The U.S. Food and Drug Administration has approved Trulicity (dulaglutide), a once-weekly, glucagon-like peptide-1 (GLP-1) receptor agonist by Lilly which is indicated as an adjunct to diet and exercise to improve blood sugar levels adults with type 2 diabetes.
 

Trulicity is the first ready-mixed comes as a single-dose pen, and does not require mixing nor measuring. It is administered once a week by subcutaneous injection in the abdomen, thigh or upper arm. It can be given at any time of day, independent of meals.
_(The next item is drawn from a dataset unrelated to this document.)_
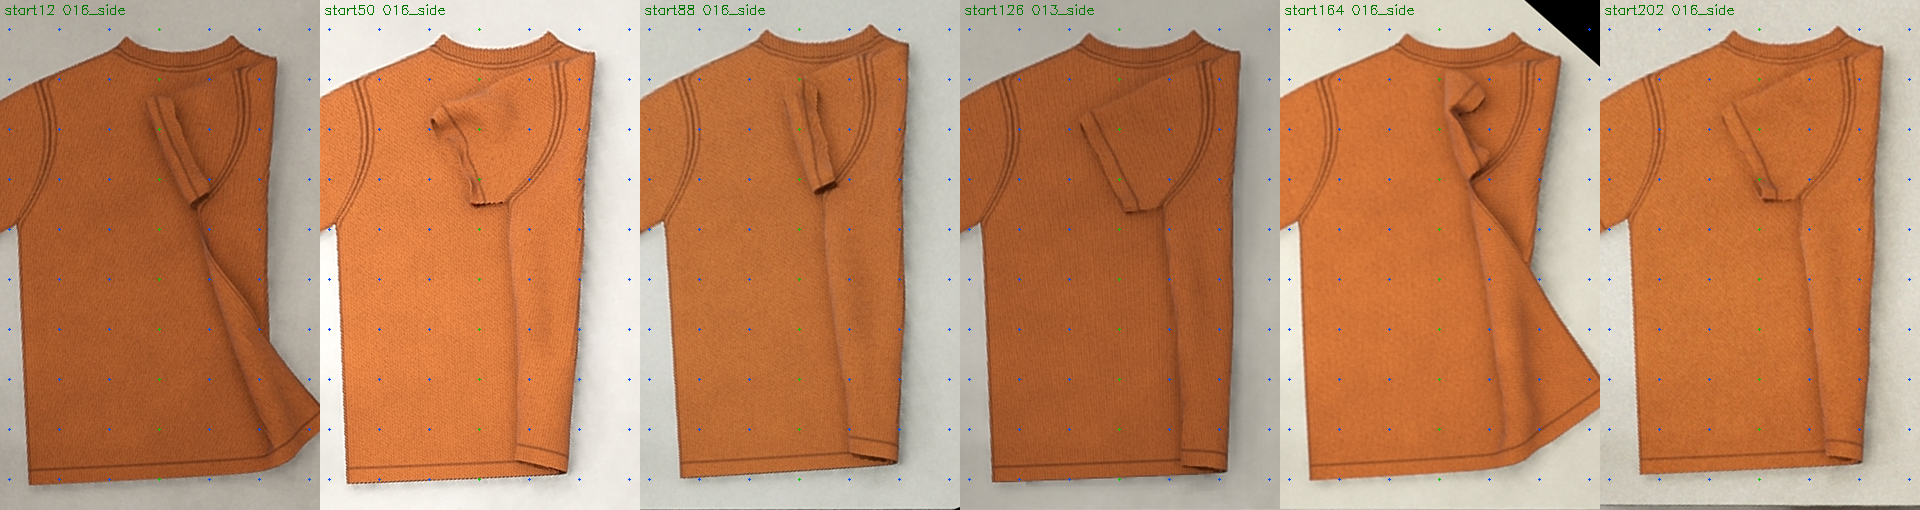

Trulicity which has a boxed warning for thyroid C-cell tumors has been studied as monotherapy and in combination with metformin, metformin and sulfonylurea, metformin and thiazolidinedione, and prandial insulin with or without metformin.  Trulicity was compared to other therapies including Januvia (sitagliptin), Byetta (exenatide), and Lantus (insulin glargine).

trulicity-pen

Here is an image of a Trulicity (dulaglutide) 1.5 mg/0.5 mL single dose pen.

Results for the different studies were as follows:
•    Trulicity produced comparable to significant reductions from baseline in HbA1c compared to comparator group
•    More patients met HbA1c goal in the Trulicity groups compared to the comparator groups
•    Reduction of fasting and 2-hour PPG concentrations was significant compared to placebo and were sustained after 6 weeks of dosing with the 1.5 mg Trulicity dose.
•    Fasting glucose levels and weight were reduced more effectively with Trulicity (1.5mg) as opposed to comparator groups; however, fasting glucose level reduction was similar to insulin Lantus (glargine) vs Trulicity 1.5mg dose (26 week trial Glargine/Trulicity both in Combination with Insulin Lispro).
•    Body weight  was reduced more effectively in Trulicity (1.5mg) as opposed to comparator groups
•    Hypoglycemia was more frequent when Trulicity was used in combination with a sulfonylurea or insulin  
•    Gastrointestinal side effects were the most common side effects in the Trulicity groups compared to comparator groups.
 

During the trials we learned that no dose adjustment is recommended in patients with renal impairment including end-stage renal disease (ESRD).  Renal function however, should be monitored in patients with renal impairment reporting severe adverse gastrointestinal reactions.  When initiating Trulicity in patients on secretagogues or insulin, consider reducing the dosage of concomitantly administered insulin secretagogues  (e.g., sulfonylureas) or insulin to reduce the risk of hypoglycemia.

As a clinician, I feel overwhelmed by the number of GLP-1 agonists that come on the market. I often look for what distinguishes one GLP-1 agonist from another. To dispel the confusion, this medication brings benefits to patients who otherwise will not be able to visually determine if the crystals dissolve and mixed well in the solution, wait some time as required and then inject the mixed solution. 

Studies have shown that it has an effect on fasting and postprandial glucose levels.  In my mind, I can picture this product as an alternative to other GLP-1 agonists if the patient cannot tolerate another GLP-1 agonist. In addition, I can picture Trulicity as an alternative to improve fasting glucose levels in patient with erratic eating habits that will otherwise use of insulin glargine/lispro combinations and would be at risk for hypoglycemia. 

Trulicity provides a convenient alternative to other GLP-1 receptor agonists including Tanzeum (albiglutide), Bydureon (exenatide LAR) which are also administered once weekly but requires mixing, and Victoza (liraglutide) which is administered once daily. I believe this new product provides more opportunity for patients with diabetes and providers to improve diabetes care.